The turn off into the rough road leading to Mana Pools came as a relief after witnessing such a mishap. We drove on and, after 80 km of dirt road; we arrived at Mana Pools, a UNESCO World Heritage site of similar standing to the Great Barrier Reef, the Tower of London or Yellowstone National Park. The recent book “Mana Pools” by Gregg Robinson presents excellent pictures and describes the park in great detail. What more can I say not being a poet but rather a humble veterinarian!

The road to Mana Pools.

The road to Mana Pools.

Mana Pools is a place of unique natural beauty. The Zambezi River, with its hilly background, forms its northern border and the area to the South is a flat wooded expanse where earlier river meanderings have left a number of separate pools that give the park its name.
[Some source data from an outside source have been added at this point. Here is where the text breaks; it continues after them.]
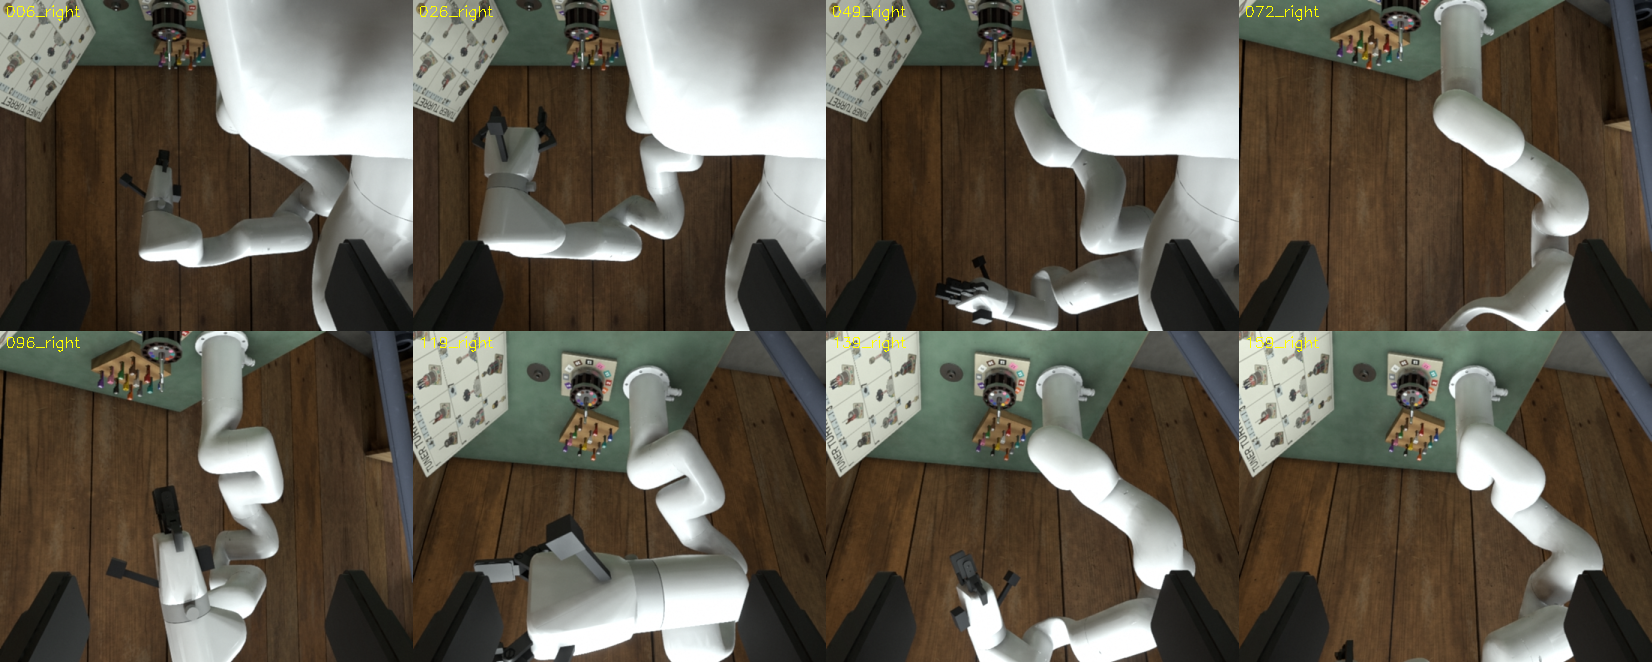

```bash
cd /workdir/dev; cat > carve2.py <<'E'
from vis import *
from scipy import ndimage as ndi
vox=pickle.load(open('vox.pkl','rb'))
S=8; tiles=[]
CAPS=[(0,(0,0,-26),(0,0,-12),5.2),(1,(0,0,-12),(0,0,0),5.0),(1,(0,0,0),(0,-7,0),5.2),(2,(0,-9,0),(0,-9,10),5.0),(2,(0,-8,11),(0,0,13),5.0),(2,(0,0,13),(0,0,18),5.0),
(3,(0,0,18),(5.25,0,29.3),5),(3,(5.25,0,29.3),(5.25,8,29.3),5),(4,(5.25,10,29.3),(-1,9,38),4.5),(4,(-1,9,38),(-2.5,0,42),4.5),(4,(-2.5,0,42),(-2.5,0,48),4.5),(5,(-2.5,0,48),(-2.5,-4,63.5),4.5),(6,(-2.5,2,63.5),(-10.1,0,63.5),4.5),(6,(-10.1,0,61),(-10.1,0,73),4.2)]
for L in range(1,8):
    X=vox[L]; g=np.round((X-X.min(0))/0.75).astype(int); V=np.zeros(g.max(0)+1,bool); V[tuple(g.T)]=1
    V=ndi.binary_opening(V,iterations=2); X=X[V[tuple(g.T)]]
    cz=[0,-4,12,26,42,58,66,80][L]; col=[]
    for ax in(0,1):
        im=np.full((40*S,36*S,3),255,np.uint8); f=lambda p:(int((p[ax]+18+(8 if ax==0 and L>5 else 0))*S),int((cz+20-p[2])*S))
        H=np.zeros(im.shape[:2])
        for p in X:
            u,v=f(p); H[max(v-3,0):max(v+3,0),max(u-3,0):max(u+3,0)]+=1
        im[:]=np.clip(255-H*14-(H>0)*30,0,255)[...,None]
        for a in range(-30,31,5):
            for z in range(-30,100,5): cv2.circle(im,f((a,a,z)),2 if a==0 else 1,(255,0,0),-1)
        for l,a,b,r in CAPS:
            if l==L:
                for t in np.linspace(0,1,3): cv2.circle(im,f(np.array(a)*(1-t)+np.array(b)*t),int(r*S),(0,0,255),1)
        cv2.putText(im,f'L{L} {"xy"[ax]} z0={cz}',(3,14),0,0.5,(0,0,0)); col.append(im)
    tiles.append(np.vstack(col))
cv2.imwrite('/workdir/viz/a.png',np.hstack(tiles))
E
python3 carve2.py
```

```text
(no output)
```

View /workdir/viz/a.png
This is where game abounds and, because of the nature of their habitat they can be spotted at a distance, similar to the East African parks.

The Mana woodlands in the afternoon.

The Mana Pools woodlands in the afternoon.

In addition to its magnificent and ancient trees and its abundant wildlife, Mana Pools is -I believe- the only national park in Africa where you can leave your car and walk on your own despite there being dangerous animals at large. We know of two prides of lions and a pack of painted dogs that live in the area, not to mention numerous hyenas, several buffalo herds, many elephants, the occasional leopard, crocodiles and hippos, among others.

elephants and hippos

Hippos and elephants sharing the grazing area in the banks of the Zambezi River.

You may be surprised at this unusual and seemingly dangerous freedom but it works well due to a combination of animal tolerance and human caution. So, you are able to leave your metal cage and walk around freely! However, we must never forget that the animals we see around us are wild and as such, require the utmost respect and caution from us. Walking away from the protection of your car demands extreme prudence at all times, along with being aware of your surroundings, the direction of the wind, where you place your feet along with being able to read other important signs and, most importantly: to remember where you parked your vehicle!

The beauty of leaving your car.

The beauty of leaving your car.

We found lions on our first day, ten minutes after leaving our lodge! There were two: a young male and an adult female. They were just visible in the bush, near Chisasiko pool. We stopped the car and joined other people already there having their morning coffee while watching the lions, a rather unique experience! The opinions were divided on whether they had or would hunt. To us they looked alert as if looking for prey but it was difficult to guesstimate!

Lion paw marks on the dusty road.

Lion paw marks on the dusty road before they entered the bush.

While the lion conversation was going on, a new vehicle arrived. It was a group of tourists with a professional guide in his late fifties, known to some of the people present. As usual, the excited crowd informed him of the lions’ location. What followed next was as unexpected as it was shocking! He, followed by his unknowing clients and another staff member with a gun, walked straight towards the lions, doing exactly what you must not do! What happened next was as predictable as it was unnecessary: the lions moved off! The group then turned back and left!

The ... pool, where the lions were.

The Chisasiko pool, where the lions were.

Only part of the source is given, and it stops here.